The following table presents the manufacturer's suggested retail price (in $1000s) for base models and styles of BMW automobiles. Round the data to the nearest whole number (round .5 up) and construct a stem-and-leaf plot, using the numbers 3 through 14 as the stems. Do not separate the answers with a comma.
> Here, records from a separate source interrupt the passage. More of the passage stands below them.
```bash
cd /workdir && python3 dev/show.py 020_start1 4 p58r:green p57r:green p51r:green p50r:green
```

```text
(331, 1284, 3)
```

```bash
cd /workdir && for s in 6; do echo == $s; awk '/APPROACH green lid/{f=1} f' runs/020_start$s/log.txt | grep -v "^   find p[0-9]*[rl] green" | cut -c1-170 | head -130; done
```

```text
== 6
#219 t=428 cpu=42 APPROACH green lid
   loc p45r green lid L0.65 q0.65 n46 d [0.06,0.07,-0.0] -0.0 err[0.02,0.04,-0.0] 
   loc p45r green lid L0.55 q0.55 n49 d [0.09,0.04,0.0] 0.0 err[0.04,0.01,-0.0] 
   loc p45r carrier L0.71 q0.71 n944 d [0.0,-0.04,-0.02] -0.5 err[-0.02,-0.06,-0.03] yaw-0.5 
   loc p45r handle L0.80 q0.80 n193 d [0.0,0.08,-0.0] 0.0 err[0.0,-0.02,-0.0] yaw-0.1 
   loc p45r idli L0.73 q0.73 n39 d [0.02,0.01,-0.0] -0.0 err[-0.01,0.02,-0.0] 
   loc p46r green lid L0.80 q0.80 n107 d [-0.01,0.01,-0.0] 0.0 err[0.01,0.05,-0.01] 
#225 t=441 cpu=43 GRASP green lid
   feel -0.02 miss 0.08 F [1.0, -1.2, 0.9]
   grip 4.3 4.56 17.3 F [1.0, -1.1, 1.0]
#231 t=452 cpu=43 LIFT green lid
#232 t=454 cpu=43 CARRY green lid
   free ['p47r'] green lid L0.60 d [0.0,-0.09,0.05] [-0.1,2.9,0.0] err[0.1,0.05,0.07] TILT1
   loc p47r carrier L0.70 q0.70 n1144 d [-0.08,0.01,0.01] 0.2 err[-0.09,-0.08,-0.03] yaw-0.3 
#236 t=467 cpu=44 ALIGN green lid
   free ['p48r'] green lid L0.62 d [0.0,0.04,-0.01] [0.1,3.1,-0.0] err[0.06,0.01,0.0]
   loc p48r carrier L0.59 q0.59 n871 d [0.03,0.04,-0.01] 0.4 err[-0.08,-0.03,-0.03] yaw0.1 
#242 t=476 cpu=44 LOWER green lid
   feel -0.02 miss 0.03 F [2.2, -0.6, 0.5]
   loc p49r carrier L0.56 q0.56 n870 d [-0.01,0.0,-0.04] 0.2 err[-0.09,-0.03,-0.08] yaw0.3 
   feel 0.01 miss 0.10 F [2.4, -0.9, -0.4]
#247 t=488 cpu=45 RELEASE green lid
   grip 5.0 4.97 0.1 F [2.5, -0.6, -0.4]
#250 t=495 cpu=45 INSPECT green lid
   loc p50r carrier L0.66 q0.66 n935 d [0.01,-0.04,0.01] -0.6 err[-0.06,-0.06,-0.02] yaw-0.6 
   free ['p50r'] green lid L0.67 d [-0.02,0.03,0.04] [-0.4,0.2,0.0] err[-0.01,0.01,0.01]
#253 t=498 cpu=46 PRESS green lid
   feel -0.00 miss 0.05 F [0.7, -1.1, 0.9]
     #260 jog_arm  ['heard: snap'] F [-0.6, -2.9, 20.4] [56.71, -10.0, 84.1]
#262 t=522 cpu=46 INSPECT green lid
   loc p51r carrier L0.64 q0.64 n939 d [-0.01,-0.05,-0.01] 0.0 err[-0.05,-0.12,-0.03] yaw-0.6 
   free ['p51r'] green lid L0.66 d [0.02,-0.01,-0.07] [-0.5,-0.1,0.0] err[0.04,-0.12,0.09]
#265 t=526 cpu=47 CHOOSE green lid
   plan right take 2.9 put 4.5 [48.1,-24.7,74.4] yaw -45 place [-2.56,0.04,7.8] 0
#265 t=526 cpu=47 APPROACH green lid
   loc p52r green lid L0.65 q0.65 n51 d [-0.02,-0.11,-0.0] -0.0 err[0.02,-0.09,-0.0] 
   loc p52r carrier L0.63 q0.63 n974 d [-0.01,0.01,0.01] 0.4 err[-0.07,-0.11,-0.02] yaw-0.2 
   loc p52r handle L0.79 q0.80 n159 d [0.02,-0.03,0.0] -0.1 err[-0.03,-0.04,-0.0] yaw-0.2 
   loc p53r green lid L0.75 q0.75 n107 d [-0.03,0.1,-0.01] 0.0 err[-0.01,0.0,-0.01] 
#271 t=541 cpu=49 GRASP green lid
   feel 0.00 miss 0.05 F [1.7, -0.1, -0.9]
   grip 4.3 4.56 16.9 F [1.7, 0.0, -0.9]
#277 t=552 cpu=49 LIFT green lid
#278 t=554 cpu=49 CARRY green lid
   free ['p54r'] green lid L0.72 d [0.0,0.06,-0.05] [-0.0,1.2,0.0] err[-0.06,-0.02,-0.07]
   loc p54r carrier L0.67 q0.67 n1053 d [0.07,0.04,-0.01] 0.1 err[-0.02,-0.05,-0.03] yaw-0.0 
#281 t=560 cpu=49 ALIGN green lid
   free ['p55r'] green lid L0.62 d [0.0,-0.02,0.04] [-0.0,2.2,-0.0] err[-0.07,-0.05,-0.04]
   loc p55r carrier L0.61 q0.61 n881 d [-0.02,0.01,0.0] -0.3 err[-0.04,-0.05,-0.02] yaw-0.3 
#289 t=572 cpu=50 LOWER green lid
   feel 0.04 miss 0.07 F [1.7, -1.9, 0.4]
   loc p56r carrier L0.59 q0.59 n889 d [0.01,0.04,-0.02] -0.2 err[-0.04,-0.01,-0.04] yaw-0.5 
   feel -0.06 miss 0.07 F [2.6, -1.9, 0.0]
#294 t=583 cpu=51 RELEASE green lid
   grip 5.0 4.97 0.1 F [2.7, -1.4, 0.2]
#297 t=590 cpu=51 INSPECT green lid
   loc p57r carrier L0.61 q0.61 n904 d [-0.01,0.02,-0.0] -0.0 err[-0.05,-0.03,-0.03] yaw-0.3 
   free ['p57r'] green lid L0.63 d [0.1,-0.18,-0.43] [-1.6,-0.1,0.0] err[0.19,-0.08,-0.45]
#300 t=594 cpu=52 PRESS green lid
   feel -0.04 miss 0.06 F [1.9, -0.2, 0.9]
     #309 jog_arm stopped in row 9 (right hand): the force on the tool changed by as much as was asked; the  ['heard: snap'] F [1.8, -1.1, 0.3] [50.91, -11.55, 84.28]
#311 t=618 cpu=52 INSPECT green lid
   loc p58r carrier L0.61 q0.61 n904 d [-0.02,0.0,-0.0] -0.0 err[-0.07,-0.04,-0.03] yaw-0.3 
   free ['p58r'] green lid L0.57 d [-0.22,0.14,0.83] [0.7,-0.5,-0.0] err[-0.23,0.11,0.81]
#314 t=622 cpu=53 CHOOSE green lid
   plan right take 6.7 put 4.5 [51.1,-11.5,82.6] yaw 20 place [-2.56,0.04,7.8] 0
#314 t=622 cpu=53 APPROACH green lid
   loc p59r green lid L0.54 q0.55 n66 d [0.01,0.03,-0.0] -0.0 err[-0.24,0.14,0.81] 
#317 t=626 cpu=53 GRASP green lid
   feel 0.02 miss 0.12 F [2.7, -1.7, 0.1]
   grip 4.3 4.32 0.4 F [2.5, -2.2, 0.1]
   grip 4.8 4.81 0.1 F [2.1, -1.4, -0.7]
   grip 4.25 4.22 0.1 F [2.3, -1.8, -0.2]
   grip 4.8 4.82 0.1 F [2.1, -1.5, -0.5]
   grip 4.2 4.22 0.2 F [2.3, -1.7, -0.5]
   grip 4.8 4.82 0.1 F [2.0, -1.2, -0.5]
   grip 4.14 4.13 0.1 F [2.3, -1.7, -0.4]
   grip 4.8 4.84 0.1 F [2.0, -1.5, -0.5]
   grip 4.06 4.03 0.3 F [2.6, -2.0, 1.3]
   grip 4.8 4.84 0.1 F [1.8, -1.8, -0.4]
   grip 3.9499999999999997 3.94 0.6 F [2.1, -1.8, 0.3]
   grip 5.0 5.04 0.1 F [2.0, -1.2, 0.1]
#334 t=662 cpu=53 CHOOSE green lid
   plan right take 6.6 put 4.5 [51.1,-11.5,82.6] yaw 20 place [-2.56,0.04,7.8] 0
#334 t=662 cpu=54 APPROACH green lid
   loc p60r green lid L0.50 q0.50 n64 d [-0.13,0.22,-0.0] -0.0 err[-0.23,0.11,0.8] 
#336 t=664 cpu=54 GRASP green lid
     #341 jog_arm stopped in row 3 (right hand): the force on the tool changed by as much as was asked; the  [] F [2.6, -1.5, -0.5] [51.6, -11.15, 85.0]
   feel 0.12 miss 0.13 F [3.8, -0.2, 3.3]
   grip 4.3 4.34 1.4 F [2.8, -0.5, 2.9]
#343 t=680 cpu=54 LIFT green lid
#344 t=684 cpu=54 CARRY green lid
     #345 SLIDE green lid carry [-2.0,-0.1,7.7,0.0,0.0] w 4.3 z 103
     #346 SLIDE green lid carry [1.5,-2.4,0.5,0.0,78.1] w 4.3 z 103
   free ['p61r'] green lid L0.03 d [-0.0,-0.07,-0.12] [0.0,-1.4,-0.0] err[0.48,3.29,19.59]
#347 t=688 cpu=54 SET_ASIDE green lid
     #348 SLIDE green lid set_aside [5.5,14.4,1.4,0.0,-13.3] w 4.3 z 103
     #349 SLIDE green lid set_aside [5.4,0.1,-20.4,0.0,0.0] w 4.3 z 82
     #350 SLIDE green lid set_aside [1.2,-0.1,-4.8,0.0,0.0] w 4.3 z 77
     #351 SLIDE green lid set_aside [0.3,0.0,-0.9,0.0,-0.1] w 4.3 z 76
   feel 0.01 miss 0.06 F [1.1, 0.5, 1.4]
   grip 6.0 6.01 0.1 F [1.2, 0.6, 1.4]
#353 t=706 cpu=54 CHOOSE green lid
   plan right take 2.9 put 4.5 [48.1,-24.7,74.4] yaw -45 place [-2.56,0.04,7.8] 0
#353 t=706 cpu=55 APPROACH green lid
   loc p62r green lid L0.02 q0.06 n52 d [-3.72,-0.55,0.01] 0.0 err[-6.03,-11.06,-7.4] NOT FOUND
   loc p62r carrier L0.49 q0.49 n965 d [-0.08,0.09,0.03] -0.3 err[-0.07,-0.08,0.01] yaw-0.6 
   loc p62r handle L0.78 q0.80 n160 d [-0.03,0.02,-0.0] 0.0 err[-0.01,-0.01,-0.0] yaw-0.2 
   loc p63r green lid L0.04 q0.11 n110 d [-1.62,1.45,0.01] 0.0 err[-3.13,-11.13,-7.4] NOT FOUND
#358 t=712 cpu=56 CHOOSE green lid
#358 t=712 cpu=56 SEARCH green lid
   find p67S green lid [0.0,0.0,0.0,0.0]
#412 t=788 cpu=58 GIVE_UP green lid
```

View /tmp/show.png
If there are no leaves, select the "None" button.

59.8
86.2
89.8
108.4
73.6
44
47.4
74.9
43.3
90.5
64.2
86.8
56.7
93.5
96.7
32.5
70.4
77.6
44.1
68.8
62.7
38.6
30.8
90.2
55.2
93.7
57.7
39.3
140.7
80.6

1 answer

To construct a stem-and-leaf plot, we first need to round each value in the list to the nearest whole number and organize them based on their leading digits (stems).

Here are the prices rounded to the nearest whole number:

  • 59.8 → 60
  • 86.2 → 86
  • 89.8 → 90
  • 108.4 → 108
  • 73.6 → 74
  • 44 → 44
  • 47.4 → 47
  • 74.9 → 75
  • 43.3 → 43
  • 90.5 → 91
  • 64.2 → 64
  • 86.8 → 87
  • 56.7 → 57
  • 93.5 → 94
  • 96.7 → 97
  • 32.5 → 33
  • 70.4 → 70
  • 77.6 → 78
  • 44.1 → 44
  • 68.8 → 69
  • 62.7 → 63
  • 38.6 → 39
  • 30.8 → 31
  • 90.2 → 90
  • 55.2 → 55
  • 93.7 → 94
  • 57.7 → 58
  • 39.3 → 39
  • 140.7 → 141
  • 80.6 → 81

Next, we separate the data into stems (the leading digit or digits) and leaves (the trailing digit).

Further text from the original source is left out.